Cryptic crossword No 29,694 by Philistine

Philistine is the setter this morning.

The key to this puzzle is solving the song title which is hinted at by BOB DYLAN (I think that's as far as it goes regarding a possible theme?). Once you put in THE TIMES THEY ARE A-CHANGING, there are so many crossers that the rest of the puzzle slots nicely into place, especially with the gentel chestnut THE PRESENT TIME to assist as well. I was mildly disappointed to see "start" used twice to indicate first letters, and "cruel" also appeared twice in consecutive clues, which could have been avoided, but on the whole this was fun.

Thanks Philistine.

ACROSS
8, 20, 26 THE TIMES THEY ARE A-CHANGING
By itself, the Yankee territory introduction of cruel capital punishment means nothing will be the same (3,5,4,3,1-8)

THE TIMES THE ("the" (multiplied)by itself) + Y (Yankee) + AREA ("territory") + [introduction of] C(ruel) + HANGING ("capital punishment")

9 ODOURS
Extremely ostentatious about unpleasant smells (6)

[extremely] O(stentatiou)S about DOUR ("unpleasant")

10, 11 NAME AND ADDRESS
Finally given by a cruel father: clothing, identity (4,3,7)

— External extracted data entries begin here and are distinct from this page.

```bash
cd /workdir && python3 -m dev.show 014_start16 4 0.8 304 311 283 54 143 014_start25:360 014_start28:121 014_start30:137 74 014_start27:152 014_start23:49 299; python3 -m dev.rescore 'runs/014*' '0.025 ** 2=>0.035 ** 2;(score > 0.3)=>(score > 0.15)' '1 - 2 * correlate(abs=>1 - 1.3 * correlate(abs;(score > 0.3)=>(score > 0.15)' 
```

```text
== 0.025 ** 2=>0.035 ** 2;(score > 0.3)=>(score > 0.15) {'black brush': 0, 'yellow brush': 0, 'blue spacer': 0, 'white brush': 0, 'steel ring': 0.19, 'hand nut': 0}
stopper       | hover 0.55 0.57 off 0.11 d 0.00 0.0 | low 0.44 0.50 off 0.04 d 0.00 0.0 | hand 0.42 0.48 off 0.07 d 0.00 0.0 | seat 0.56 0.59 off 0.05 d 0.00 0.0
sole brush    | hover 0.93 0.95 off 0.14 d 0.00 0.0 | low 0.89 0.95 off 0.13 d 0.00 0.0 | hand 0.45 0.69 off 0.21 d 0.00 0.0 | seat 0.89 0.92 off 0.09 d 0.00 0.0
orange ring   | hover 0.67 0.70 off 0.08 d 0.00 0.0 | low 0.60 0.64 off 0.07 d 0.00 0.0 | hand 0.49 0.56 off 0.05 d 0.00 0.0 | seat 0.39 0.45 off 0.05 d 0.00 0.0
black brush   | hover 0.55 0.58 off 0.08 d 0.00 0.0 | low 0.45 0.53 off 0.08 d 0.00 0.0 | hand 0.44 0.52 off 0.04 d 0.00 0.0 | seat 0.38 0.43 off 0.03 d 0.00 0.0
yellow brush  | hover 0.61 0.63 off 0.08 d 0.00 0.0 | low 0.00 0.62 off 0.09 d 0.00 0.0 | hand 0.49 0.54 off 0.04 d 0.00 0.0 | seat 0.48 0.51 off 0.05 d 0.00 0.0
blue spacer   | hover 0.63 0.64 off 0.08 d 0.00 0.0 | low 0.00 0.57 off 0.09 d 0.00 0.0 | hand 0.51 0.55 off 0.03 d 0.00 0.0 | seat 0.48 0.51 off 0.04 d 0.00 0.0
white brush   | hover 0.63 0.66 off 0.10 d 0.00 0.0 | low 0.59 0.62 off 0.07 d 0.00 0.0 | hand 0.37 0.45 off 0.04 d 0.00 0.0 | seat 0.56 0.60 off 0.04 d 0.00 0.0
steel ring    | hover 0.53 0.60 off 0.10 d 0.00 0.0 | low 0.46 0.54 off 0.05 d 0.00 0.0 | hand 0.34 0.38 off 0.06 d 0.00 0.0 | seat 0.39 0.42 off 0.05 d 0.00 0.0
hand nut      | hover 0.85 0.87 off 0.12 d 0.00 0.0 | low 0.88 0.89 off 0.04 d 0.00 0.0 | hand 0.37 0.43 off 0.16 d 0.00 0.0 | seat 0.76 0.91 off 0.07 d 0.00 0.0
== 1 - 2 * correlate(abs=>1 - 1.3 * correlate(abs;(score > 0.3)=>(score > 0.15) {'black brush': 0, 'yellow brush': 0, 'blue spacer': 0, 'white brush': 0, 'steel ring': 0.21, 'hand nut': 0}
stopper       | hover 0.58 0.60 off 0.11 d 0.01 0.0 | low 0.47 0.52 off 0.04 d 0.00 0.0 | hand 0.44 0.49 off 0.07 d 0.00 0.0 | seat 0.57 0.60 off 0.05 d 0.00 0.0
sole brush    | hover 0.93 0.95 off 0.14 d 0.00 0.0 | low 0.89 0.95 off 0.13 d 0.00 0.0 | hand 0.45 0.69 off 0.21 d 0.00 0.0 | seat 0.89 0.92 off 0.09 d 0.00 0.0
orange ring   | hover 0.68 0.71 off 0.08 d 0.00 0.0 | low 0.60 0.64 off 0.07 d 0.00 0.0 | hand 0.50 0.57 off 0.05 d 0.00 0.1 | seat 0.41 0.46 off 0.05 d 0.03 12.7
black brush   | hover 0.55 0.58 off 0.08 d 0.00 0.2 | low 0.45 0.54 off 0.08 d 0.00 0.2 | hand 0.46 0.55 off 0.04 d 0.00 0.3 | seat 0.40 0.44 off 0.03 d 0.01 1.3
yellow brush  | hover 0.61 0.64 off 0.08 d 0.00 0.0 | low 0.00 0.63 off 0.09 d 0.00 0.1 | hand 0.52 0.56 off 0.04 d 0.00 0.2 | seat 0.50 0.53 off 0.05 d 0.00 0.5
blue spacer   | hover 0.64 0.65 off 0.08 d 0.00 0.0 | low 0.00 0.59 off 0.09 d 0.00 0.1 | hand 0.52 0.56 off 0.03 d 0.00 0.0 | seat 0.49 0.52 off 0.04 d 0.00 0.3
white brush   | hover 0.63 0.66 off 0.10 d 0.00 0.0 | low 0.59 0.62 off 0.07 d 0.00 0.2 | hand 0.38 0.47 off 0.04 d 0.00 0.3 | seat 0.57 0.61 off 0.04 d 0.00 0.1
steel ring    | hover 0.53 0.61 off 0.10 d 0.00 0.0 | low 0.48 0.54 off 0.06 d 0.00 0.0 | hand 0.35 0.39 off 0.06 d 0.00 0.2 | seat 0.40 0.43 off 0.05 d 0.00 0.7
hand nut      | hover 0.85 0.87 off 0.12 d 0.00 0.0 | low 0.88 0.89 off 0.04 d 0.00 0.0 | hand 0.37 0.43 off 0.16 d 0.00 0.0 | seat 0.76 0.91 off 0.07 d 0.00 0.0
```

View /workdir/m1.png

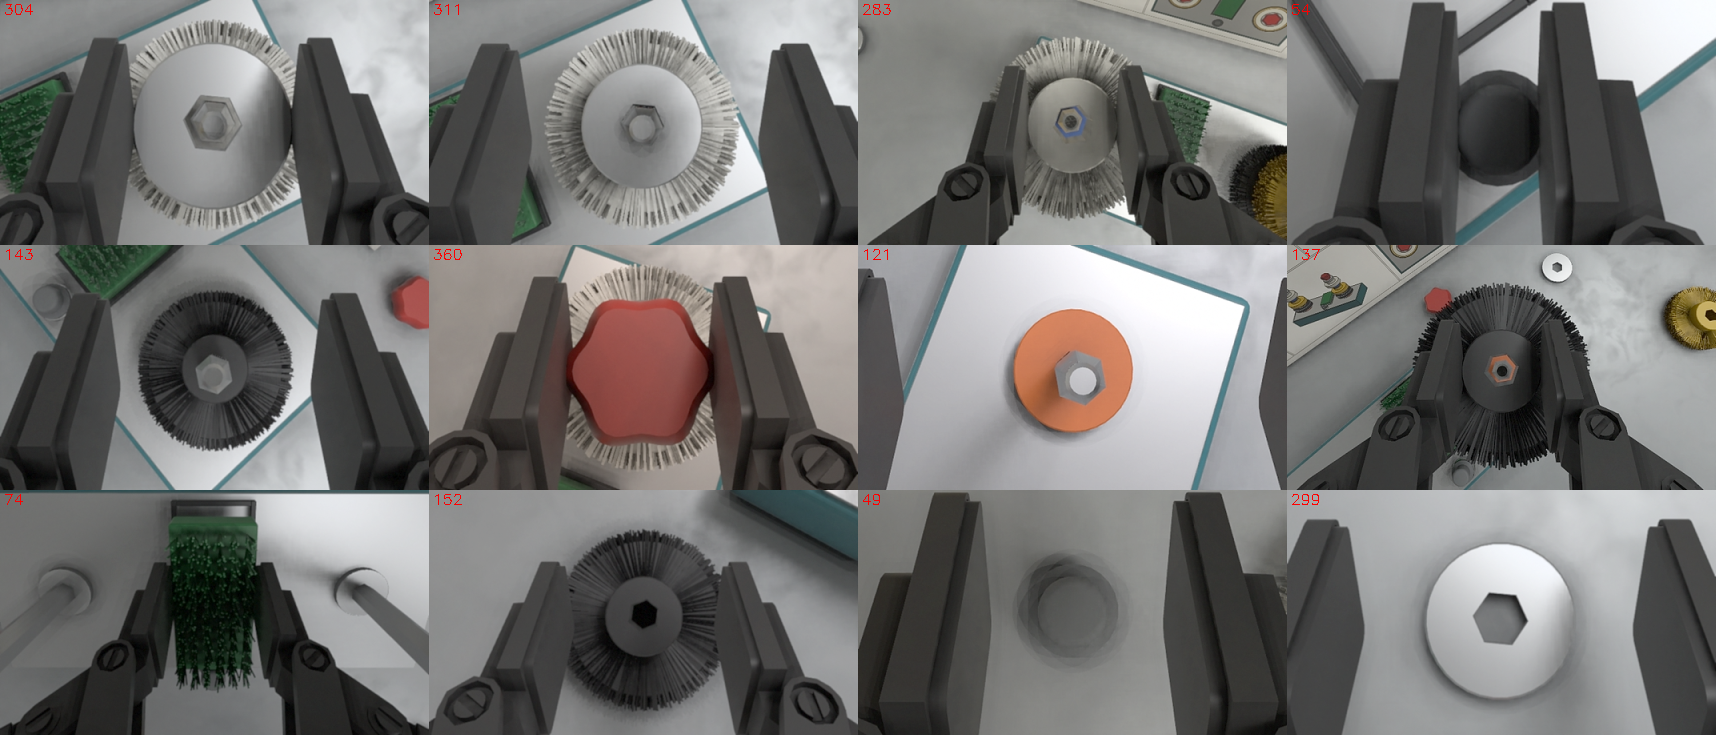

[finally] (give)N by A + MEAN ("cruel") + DAD ("father") + DRESS ("clothing")

11
See 10
12 INVENT
Come up with component for main ventilator (6)

Hidden in [component for] "maIN VENTilator"

14 ABLUTION
Answer sailor for this way of washing (8)

(so)LUTION ("answer") with AB (able-bodied seaman, so "sailor") for (instead of) SO ("this way") becomes AB-LUTION

15 FLYPAST
Last year’s pilot to start in rapid part of air show (7)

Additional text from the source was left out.